Another sweltering month in Charlotte, another boatload of mysteries past and present for overworked, overstressed forensic anthropologist Temperance Brennan.
A week after the night she chases but fails to catch a mysterious trespasser outside her town house, some unknown party texts Tempe four images of a corpse that looks as if it’s been chewed by wild hogs, because it has been. Showboat Medical Examiner Margot Heavner makes it clear that, breaking with her department’s earlier practice (The Bone Collection, 2016, etc.), she has no intention of calling in Tempe as a consultant and promptly identifies the faceless body herself as that of a young Asian man. Nettled by several errors in Heavner’s analysis, and even more by her willingness to share the gory details at a press conference, Tempe launches her own investigation, which is not so much off the books as against the books. Heavner isn’t exactly mollified when Tempe, aided by retired police detective Skinny Slidell and a host of experts, puts a name to the dead man. But the hints of other crimes Tempe’s identification uncovers, particularly crimes against children, spur her on to redouble her efforts despite the new M.E.’s splenetic outbursts.

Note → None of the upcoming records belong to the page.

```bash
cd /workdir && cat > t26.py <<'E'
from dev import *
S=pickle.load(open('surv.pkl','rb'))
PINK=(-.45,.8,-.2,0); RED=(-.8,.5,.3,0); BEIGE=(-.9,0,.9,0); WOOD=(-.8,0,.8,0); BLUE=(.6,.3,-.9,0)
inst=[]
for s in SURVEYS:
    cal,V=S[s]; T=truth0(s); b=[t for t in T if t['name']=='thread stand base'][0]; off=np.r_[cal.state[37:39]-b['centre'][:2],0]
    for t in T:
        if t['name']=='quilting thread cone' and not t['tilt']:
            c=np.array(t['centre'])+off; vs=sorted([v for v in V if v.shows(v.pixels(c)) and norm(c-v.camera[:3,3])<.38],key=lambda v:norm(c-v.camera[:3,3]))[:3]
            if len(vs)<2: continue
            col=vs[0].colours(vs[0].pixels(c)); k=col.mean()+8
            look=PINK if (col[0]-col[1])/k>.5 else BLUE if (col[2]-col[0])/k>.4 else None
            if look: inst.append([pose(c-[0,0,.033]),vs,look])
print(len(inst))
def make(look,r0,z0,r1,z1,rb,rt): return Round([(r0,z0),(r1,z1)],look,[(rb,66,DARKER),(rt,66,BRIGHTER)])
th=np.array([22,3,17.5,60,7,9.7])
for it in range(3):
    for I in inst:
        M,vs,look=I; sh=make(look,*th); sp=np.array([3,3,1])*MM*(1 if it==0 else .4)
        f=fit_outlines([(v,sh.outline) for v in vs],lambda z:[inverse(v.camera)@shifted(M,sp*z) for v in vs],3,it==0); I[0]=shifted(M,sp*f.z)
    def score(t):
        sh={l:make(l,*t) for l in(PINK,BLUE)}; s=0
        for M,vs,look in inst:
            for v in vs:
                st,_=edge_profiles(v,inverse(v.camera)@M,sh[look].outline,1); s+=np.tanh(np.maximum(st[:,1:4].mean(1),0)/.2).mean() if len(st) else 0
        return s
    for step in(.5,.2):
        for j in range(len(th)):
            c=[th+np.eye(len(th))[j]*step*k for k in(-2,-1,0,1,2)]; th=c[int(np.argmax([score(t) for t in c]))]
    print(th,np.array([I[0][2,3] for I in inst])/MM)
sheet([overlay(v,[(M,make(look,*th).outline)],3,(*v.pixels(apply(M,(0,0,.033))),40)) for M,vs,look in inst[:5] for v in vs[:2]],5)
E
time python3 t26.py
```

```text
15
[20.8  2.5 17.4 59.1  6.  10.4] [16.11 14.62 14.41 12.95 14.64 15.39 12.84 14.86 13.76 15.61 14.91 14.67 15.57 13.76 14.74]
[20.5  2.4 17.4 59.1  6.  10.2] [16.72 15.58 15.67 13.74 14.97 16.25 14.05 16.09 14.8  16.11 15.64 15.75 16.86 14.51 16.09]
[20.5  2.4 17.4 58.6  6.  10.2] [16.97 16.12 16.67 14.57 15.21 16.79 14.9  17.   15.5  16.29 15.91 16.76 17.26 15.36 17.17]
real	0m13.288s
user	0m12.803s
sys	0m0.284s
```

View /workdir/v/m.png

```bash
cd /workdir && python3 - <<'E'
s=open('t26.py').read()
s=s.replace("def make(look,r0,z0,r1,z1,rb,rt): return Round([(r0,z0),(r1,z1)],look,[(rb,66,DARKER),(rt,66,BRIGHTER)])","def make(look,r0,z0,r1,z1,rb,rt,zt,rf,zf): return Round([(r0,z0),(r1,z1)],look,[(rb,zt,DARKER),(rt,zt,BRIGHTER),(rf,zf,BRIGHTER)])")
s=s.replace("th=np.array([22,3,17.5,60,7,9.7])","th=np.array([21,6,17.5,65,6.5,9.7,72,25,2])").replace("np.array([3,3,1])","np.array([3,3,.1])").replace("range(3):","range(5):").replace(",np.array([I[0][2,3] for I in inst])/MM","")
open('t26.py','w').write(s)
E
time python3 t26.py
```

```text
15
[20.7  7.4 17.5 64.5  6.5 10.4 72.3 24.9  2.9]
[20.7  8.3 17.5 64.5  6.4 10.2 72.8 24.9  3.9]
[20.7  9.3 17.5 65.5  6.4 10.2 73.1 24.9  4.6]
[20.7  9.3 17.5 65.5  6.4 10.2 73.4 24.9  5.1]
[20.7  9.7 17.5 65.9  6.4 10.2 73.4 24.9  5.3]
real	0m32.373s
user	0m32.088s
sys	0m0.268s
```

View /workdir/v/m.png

Before he died, it seems, Felix Vodyanov was linked to a passenger ferry that sank in 1994, an even earlier U.S. government project to research biological agents that could control human behavior, the hinky spiritual retreat Sparkling Waters, the dark web site DeepUnder, and the disappearances of at least four schoolchildren, two of whom have also turned up dead. And why on earth was Vodyanov carrying Tempe’s own contact information? The mounting evidence of ever more and ever worse skulduggery will pull Tempe deeper and deeper down what even she sees as a rabbit hole before she confronts a ringleader implicated in “Drugs. Fraud. Breaking and entering. Arson. Kidnapping. How does attempted murder sound?”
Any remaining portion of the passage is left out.